Progress, I presume?

>     I then rebooted, and switched the boot device in the BIOS to be
> the SCSI drives with FreeBSD.  Suddenly it tanks again.
>
>     Super wacky.  I think I'll just make this a winders machine and
> take the 1GHz processor that the fiancee is runnign win2k with for a
> real os :-0

My A7V didn't have performance problems with an 800 MHz Thunderbird, 
but it did have reliability problems. If I could get a fair amount of 
network traffic, sym0 ('875), and onboard Promise ATA-100 activity the 
system would freeze. Forgot if it eventually rebooted. Do remember 
there was no panic message.

In other words, "make -j4 buildworld" with source on SCSI, /usr/obj on
ATA, while agressive web surfing on cable modem, would lock the machine.

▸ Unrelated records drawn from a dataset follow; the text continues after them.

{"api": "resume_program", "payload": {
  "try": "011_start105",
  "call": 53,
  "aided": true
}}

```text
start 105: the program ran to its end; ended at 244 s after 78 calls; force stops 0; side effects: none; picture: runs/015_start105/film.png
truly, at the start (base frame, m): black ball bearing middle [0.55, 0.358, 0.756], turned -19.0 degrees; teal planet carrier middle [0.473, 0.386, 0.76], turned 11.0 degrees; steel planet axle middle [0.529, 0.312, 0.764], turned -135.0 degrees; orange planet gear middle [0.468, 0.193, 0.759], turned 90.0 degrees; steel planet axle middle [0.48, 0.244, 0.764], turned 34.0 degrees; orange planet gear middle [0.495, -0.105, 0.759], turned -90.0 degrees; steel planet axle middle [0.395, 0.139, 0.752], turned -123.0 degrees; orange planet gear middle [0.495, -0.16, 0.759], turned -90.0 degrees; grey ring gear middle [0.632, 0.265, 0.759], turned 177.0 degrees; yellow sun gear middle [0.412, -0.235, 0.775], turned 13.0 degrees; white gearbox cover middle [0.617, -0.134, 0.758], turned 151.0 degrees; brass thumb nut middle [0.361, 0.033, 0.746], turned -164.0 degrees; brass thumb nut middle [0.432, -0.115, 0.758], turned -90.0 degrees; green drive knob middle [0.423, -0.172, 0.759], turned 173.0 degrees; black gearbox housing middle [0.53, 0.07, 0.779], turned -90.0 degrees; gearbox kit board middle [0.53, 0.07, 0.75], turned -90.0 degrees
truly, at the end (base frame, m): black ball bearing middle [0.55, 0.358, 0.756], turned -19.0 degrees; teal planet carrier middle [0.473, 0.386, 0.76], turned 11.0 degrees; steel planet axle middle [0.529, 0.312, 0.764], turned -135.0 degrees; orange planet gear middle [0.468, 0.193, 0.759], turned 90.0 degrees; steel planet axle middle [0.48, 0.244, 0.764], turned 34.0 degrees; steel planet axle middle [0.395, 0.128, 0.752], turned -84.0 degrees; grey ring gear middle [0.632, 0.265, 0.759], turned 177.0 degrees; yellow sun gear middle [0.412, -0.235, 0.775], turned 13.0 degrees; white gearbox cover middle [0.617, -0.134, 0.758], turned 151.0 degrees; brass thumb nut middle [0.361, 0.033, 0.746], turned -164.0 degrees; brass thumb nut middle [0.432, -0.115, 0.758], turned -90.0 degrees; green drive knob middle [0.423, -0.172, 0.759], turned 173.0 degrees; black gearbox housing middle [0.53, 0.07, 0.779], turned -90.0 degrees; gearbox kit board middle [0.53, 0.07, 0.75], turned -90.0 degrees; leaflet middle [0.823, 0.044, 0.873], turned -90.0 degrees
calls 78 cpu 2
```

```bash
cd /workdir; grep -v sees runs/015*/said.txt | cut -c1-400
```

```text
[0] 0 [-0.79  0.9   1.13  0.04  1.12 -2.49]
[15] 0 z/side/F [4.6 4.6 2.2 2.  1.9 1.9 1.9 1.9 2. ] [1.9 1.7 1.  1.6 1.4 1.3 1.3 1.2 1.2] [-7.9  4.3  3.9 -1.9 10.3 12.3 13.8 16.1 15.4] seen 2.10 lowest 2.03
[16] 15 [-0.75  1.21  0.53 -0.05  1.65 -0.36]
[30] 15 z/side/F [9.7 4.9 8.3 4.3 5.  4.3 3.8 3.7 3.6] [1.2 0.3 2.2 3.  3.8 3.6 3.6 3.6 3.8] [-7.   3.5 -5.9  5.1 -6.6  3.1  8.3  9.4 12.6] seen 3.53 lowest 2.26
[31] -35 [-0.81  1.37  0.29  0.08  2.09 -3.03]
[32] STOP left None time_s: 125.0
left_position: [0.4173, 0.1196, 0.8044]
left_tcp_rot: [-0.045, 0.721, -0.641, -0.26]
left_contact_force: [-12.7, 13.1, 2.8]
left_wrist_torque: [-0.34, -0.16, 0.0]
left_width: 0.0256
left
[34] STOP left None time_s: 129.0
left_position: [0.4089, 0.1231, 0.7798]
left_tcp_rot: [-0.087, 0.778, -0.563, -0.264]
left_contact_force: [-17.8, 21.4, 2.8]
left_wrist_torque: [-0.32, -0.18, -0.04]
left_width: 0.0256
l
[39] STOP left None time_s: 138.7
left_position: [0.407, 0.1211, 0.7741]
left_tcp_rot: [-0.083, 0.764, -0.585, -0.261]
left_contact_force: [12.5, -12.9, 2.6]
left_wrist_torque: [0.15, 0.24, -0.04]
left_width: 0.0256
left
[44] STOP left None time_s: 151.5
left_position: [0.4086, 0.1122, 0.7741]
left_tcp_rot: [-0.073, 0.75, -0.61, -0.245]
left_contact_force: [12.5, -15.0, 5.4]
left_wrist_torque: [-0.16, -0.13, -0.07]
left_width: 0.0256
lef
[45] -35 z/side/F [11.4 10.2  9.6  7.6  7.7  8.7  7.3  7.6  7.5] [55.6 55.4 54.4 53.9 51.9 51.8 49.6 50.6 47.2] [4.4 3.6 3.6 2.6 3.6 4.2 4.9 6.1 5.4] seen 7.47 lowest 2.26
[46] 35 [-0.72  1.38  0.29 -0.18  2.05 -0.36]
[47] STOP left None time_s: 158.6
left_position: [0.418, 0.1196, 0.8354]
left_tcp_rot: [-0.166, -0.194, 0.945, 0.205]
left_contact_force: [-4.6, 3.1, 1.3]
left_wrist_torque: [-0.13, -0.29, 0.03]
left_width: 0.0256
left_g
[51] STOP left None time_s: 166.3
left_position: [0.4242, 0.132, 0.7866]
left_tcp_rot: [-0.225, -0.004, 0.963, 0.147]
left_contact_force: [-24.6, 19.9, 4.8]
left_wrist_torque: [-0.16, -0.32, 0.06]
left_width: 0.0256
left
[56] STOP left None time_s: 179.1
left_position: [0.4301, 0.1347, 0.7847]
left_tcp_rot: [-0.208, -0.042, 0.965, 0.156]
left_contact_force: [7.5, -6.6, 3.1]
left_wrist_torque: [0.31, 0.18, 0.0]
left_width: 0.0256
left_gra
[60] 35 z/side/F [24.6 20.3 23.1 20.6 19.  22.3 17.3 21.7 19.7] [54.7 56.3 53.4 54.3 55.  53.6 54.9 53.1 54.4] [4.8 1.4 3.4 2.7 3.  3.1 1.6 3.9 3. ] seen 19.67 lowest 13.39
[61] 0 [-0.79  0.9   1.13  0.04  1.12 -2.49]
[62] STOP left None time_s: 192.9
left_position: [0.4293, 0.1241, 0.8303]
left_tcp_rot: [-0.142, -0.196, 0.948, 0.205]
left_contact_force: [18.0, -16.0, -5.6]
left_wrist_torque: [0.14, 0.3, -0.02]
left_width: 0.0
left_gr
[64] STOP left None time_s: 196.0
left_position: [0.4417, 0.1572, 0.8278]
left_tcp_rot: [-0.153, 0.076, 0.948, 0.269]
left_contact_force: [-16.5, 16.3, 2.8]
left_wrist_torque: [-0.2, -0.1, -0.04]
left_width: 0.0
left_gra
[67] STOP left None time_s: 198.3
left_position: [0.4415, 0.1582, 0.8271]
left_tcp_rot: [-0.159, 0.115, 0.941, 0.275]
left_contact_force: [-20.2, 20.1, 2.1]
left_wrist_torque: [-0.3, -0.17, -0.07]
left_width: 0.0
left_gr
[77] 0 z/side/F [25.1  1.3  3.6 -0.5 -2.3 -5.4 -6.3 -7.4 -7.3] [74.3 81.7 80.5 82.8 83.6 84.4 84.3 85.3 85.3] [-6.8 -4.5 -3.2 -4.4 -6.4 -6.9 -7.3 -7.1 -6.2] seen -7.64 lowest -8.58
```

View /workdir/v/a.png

Reading all the manuals carefully saw "PCI 2.2" and mention of
concurrent PCI transactions and other scary things. None of my PCI cards
are new enough to know what/if PCI 2.2 means to them.

Not sure which of 3 things, or combination, was the cure but "System
Performance" is "Normal" (vs default Optimal), "PCI Master Read Caching"
is "Disabled" (vs default "Enabled" for Athlon), and "Delayed
Transaction" is also "Disabled" (vs default "Enabled" for Athlon).

With those changes the system has been rock solid 24/7 the past month.


--
David Kelly N4HHE, dkelly@hiwaay.net
=====================================================================
The human mind ordinarily operates at only ten percent of its
capacity -- the rest is overhead for the operating system.